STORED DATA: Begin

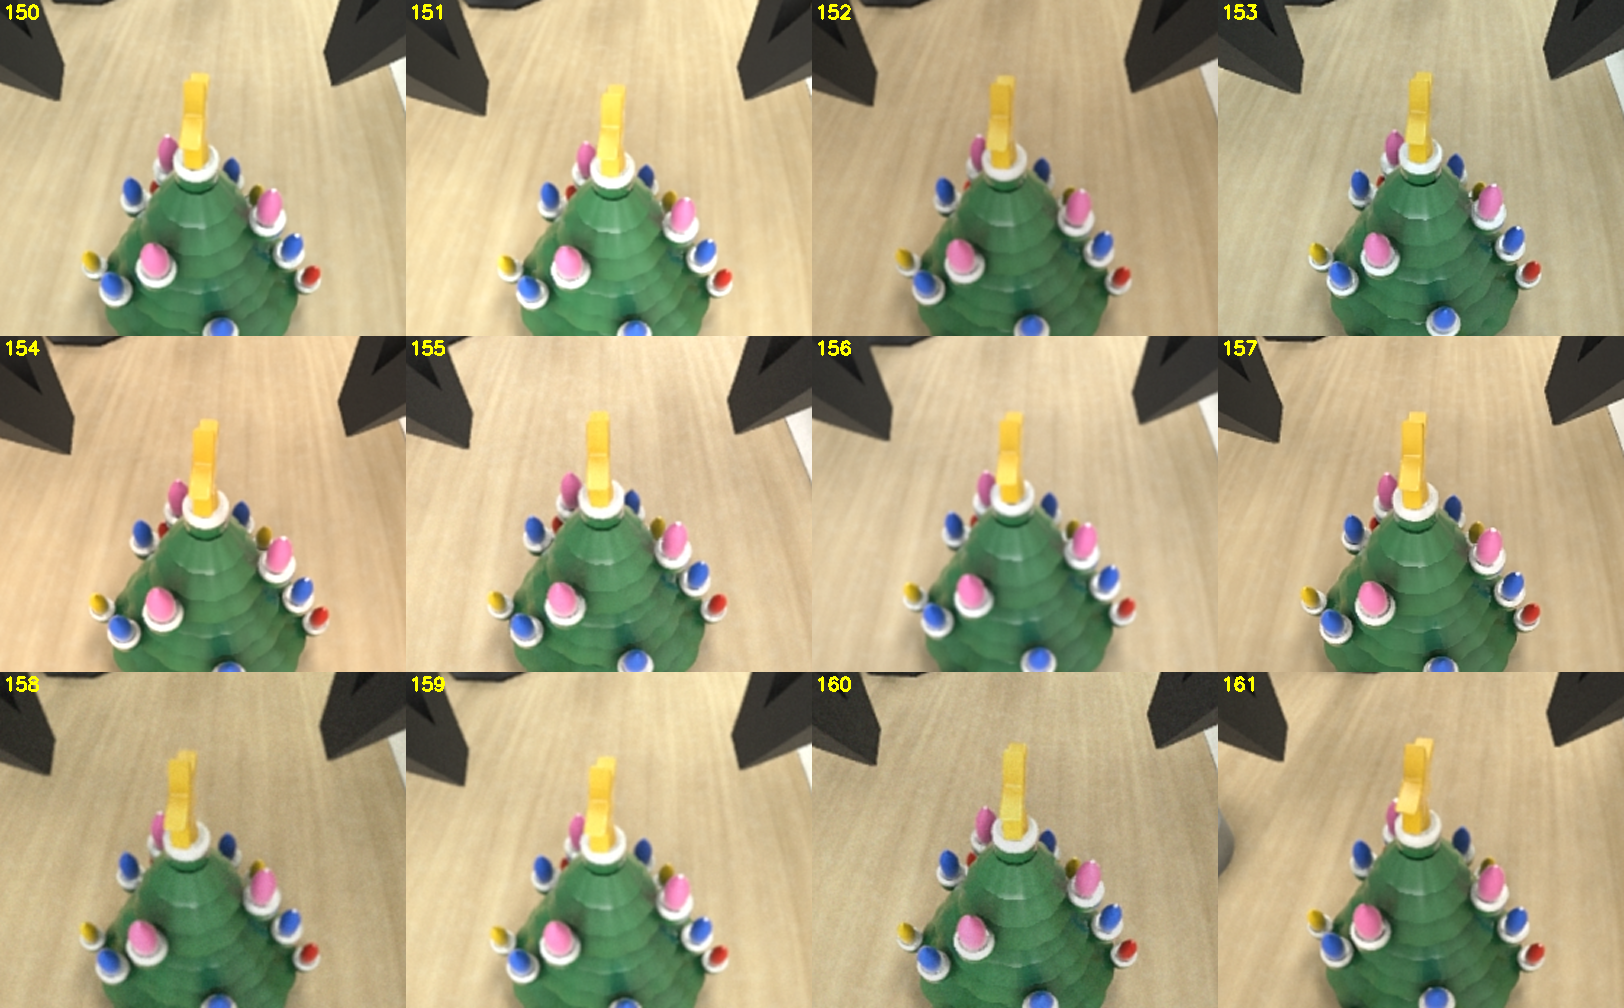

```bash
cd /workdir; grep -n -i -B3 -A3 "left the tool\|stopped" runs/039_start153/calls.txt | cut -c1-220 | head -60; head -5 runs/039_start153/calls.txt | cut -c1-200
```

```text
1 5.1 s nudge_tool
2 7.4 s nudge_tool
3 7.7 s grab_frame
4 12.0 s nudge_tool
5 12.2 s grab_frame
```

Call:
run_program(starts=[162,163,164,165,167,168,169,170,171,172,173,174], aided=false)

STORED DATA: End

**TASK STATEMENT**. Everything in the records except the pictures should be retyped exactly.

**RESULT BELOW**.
```bash
cd /workdir; grep -n -i -B3 -A3 "left the tool\|stopped" runs/039_start153/calls.txt | cut -c1-220 | head -60; head -5 runs/039_start153/calls.txt | cut -c1-200
```

```text
1 5.1 s nudge_tool
2 7.4 s nudge_tool
3 7.7 s grab_frame
4 12.0 s nudge_tool
5 12.2 s grab_frame
```

Call:
run_program(starts=[162,163,164,165,167,168,169,170,171,172,173,174], aided=false)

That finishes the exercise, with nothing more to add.